Le Bloc national, dominé par les anciens combattants et les conservateurs, entend imposer une lecture patriotique de la victoire : celle d’une France unie derrière son armée et ses chefs. Le 14 juillet devient un outil idéologique : il ne s’agit pas seulement d’honorer les morts, mais de rappeler que la victoire doit justifier la politique d’après-guerre — réparations imposées à l’Allemagne, maintien d’une armée forte, exaltation de l’ordre social. En insistant sur la « revue de Vincennes » et la présence de Foch, de Millerand et de Deschanel, l’article montre bien comment l’État fait défiler non seulement ses troupes, mais aussi son récit officiel.
Le détail savoureux des trophées — du matériel allemand capturé, des fragments de statue hindoue, jusqu’aux moutons « pris » à l’ennemi — souligne le côté grotesque de cette mise en scène. Le Canard se plaît à juxtaposer le tragique et le trivial : les sacrifices humains de la guerre côtoient des reliques exposées comme dans une foire. Ce mélange dénonce la marchandisation de la mémoire combattante, transformée en spectacle destiné à masquer les tensions sociales.
Car, derrière l’enthousiasme décrété, la France de 1920 est secouée par des conflits : les grèves ouvrières du printemps, la crise de la vie chère, et une profonde fracture entre les élites politiques et les classes populaires. Le Canard laisse transparaître cette dissonance : tandis que le Bloc national ordonne l’enthousiasme, beaucoup de Français subissent encore les conséquences directes de la guerre — pauvreté, chômage, logement précaire.

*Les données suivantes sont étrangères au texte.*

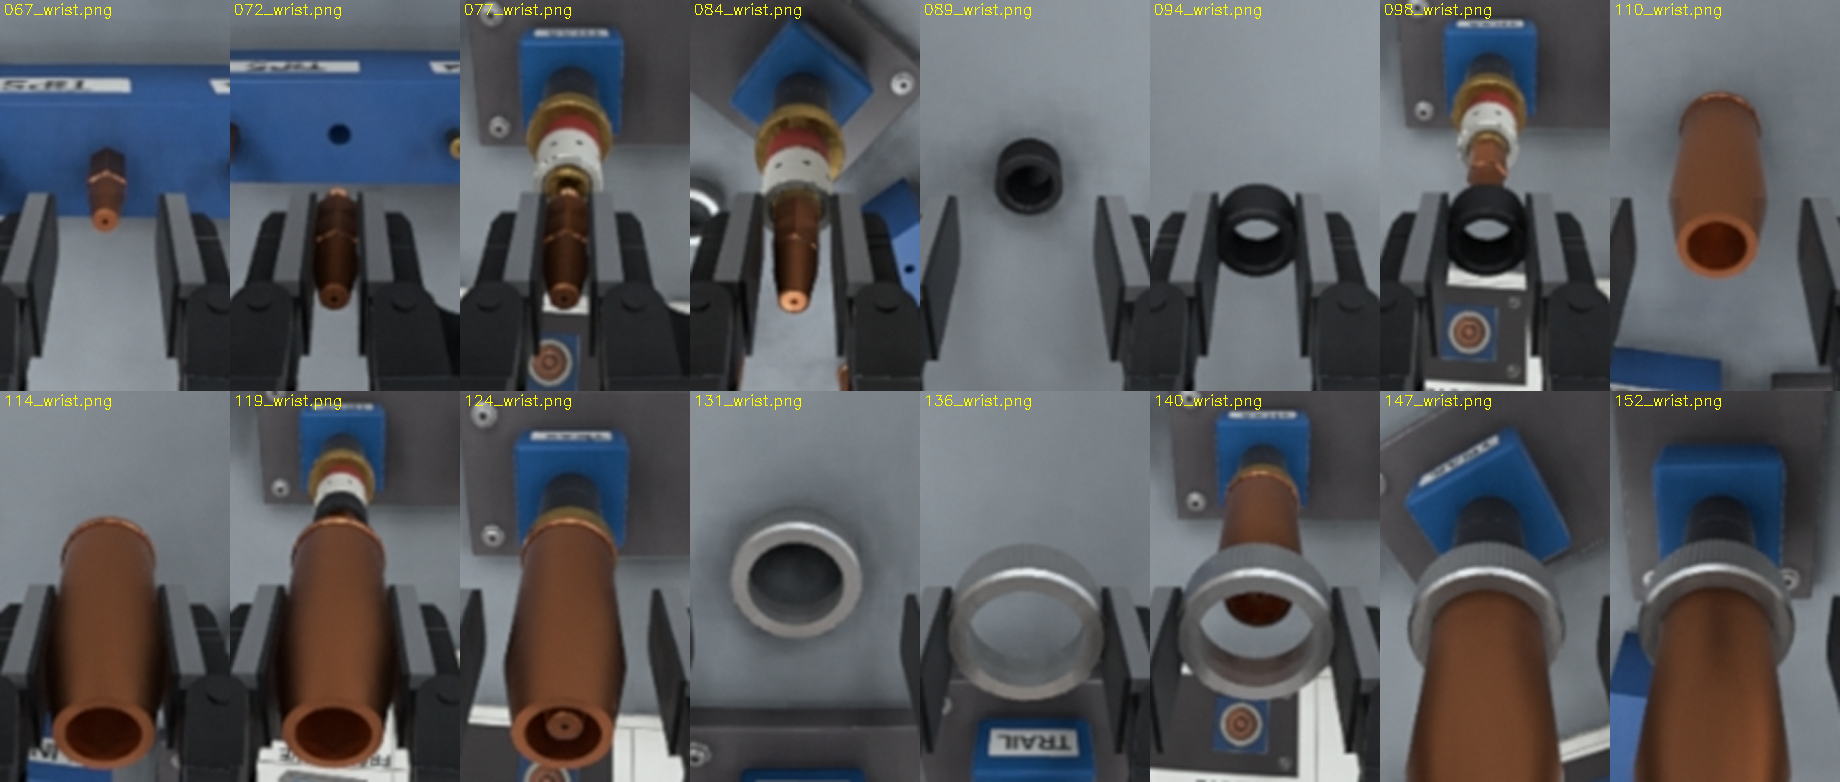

En dénonçant la « joie officielle » mise en scène par les autorités, le journal satirique révèle la nature politique du 14 juillet : un instrument de propagande patriotique utilisé par le Bloc national pour conforter son pouvoir et faire oublier les revendications sociales. Ainsi, le commentaire du Canard reste d’une grande actualité : il rappelle que les commémorations ne sont jamais neutres, mais toujours le reflet d’un rapport de force.